Soft memory limits are set with the --memory-reservation flag. This value must be less than --memory. The limit is only going to be enforced when container resource contention occurs or the host is low on physical memory.

$ docker run --memory=512m --memory-reservation=256m my-app:latest

This example starts a container which includes 256MB of reserved memory. The procedure could possibly be terminated if its using 300MB and capacity is running out. It’ll always stop if usage exceeds 512MB.

Managing Swap Memory

Containers could be allocated swap memory to support high usage without impacting physical memory consumption. Swap allows the contents of memory to be written to disk after the available RAM has been depleted.

The --memory-swap flag controls the quantity of swap space available. It only works together with --memory. Once you set --memory and --memory-swap to different values, the swap value controls the quantity of memory open to the container, including swap space. The worthiness of --memory determines the part of the total amount thats physical memory.

$ docker run --memory=512m --memory-swap=762m my-app:latest

This container has usage of 762MB of memory which 512MB is physical RAM. The rest of the 250MB is swap space stored on disk.

Setting --memory without --memory-swap provides container usage of the same level of swap space as physical memory:

$ docker run --memory=512m my-app:latest

This container includes a total of 1024MB of memory, comprising 512MB of RAM and 512MB of swap.

Swap could be disabled for a container by setting the --memory-swap flag to exactly the same value as --memory. As --memory-swap sets the quantity of memory, and --memory allocates the physical memory proportion, youre instructing Docker that 100% of the available memory ought to be RAM.

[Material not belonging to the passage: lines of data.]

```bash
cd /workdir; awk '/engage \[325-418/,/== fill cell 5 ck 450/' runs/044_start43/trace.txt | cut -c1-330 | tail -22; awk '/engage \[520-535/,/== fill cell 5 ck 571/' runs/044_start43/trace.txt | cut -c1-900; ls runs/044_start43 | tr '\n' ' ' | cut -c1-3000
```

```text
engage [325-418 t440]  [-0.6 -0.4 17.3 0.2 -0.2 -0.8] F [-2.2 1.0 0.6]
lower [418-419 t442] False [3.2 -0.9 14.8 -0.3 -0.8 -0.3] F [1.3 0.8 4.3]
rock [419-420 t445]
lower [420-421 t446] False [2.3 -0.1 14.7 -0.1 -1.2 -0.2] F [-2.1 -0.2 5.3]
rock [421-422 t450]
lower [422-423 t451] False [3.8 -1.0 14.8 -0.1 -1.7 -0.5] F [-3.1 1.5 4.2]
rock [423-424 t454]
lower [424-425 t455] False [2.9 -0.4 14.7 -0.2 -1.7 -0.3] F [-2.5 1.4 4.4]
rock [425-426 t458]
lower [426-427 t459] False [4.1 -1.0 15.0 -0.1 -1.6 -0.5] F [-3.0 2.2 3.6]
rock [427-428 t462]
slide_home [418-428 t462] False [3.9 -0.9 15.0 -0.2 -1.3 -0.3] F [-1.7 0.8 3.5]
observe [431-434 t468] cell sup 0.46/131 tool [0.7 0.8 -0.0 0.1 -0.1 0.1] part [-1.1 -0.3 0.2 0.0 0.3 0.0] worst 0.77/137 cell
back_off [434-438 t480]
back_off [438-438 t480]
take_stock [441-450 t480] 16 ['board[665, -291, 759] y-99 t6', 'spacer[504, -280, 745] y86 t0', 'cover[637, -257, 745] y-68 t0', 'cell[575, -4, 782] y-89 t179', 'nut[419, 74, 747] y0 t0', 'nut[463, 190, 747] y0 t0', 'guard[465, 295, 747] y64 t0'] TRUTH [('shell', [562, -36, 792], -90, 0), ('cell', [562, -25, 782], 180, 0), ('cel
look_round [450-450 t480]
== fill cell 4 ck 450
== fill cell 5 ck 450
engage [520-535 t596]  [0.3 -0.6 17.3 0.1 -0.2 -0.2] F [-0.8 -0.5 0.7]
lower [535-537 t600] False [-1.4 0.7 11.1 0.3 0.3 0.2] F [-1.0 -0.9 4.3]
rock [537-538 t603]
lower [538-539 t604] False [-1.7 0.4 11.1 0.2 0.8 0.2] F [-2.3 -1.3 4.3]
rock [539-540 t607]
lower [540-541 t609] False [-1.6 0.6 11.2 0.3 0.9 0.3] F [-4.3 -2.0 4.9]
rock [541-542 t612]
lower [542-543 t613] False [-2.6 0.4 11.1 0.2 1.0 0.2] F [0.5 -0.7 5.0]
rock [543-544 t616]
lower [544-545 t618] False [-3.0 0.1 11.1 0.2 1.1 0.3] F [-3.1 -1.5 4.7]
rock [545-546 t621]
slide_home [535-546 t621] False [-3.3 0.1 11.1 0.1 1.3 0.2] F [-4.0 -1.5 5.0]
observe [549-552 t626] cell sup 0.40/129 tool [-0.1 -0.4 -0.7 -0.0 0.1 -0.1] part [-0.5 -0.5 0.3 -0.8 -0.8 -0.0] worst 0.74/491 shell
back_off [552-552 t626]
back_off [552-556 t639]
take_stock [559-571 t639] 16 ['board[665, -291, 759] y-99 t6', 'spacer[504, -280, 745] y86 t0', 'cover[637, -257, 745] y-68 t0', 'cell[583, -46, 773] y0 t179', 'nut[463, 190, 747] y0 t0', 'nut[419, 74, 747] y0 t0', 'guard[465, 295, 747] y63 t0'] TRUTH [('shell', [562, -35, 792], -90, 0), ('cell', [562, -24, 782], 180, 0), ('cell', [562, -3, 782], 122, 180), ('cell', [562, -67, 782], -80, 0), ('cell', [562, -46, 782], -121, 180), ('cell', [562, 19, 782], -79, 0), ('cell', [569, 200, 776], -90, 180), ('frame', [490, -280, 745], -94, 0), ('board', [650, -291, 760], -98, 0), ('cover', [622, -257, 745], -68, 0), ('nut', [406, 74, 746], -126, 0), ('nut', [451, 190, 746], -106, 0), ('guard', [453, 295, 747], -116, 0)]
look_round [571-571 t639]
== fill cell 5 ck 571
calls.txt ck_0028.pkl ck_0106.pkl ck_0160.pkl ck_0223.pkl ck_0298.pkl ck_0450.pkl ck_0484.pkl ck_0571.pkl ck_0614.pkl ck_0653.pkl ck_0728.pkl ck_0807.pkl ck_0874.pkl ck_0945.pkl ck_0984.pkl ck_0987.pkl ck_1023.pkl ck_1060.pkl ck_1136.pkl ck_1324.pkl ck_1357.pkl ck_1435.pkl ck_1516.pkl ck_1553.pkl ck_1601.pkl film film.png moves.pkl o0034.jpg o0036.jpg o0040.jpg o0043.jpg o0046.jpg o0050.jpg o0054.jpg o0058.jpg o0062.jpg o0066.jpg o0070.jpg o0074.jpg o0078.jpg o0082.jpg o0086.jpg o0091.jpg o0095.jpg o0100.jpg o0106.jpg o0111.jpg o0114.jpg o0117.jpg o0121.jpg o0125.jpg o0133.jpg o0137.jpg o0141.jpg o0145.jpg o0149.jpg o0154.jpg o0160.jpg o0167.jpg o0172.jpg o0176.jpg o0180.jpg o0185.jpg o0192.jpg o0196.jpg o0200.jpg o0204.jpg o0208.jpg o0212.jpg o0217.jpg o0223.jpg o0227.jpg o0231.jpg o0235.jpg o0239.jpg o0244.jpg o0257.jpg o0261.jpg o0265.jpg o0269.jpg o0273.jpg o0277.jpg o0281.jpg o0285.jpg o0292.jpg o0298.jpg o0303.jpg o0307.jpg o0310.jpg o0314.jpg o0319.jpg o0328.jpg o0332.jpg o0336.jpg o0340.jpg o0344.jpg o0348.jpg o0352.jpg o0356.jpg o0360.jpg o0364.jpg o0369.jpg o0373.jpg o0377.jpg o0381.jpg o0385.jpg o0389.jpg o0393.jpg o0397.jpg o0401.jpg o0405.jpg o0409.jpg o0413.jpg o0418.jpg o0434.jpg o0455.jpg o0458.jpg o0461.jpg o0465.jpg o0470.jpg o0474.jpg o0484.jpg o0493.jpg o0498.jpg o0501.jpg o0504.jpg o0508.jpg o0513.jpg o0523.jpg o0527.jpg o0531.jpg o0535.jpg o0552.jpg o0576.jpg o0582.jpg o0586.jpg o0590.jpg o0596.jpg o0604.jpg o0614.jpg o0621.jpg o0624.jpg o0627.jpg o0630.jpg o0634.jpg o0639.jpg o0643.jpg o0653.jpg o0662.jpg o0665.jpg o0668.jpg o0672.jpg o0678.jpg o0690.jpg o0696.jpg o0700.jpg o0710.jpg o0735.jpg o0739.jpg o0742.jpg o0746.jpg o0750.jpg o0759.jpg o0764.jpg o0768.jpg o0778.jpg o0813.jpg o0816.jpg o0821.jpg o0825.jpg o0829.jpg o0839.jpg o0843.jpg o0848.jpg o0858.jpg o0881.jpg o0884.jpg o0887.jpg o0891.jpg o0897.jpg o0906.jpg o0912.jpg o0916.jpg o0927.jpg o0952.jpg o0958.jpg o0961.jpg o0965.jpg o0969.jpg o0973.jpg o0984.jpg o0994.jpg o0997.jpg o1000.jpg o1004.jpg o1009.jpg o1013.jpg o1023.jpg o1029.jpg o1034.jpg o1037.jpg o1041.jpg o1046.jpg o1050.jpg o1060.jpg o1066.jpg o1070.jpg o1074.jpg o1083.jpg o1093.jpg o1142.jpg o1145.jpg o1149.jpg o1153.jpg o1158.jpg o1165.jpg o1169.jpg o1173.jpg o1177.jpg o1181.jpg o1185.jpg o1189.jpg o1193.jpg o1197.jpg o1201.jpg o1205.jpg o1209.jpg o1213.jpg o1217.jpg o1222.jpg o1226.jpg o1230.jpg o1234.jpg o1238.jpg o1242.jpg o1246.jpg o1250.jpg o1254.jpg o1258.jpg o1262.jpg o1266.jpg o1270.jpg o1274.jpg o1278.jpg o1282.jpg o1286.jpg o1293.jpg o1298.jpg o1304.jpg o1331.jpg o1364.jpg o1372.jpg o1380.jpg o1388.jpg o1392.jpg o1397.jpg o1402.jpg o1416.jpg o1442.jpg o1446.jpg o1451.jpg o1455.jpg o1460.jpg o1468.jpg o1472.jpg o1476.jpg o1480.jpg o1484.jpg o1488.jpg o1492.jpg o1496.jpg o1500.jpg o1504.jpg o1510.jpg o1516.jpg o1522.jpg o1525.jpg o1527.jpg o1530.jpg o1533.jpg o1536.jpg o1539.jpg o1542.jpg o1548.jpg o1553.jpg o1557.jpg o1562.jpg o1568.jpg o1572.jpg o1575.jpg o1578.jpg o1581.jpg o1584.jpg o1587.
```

In every cases swap only works when its enabled on your own host. Swap reporting inside containers is unreliable and shouldnt be utilized. Commands such as for example free which are executed inside a container will display the quantity of swap space on your own Docker host, not the swap accessible to the container.

Disabling Out-of-Memory Process Kills

Out-of-memory errors in a container normally cause the kernel to kill the procedure. This results in the container stopping with exit code 137.

Like the optional flag --oom-kill-disable together with your docker run command disables this behavior. Rather than stopping the procedure, the kernel only will block new memory allocations. The procedure will appear to hold and soon you either reduce its memory use, cancel new memory allocations, or manually restart the container.

This flag shouldnt be utilized unless youve implemented mechanisms for resolving out-of-memory conditions yourself. Its usually easier to allow kernel kill the procedure, causing a container restart that restores normal memory consumption.


Docker containers come without pre-applied resource constraints. This leaves container processes absolve to consume unlimited memory, threatening the stability of one’s host.

In this post youve learned how exactly to set hard and soft container memory limits to lessen the opportunity youll hit an out-of-memory situation. Setting these limits across all of your containers will certainly reduce resource contention and assist you to stay inside your hosts physical memory capacity. You should look at using CPU limits alongside your memory caps these will prevent individual containers with a higher CPU demand from detrimentally impacting their neighbors.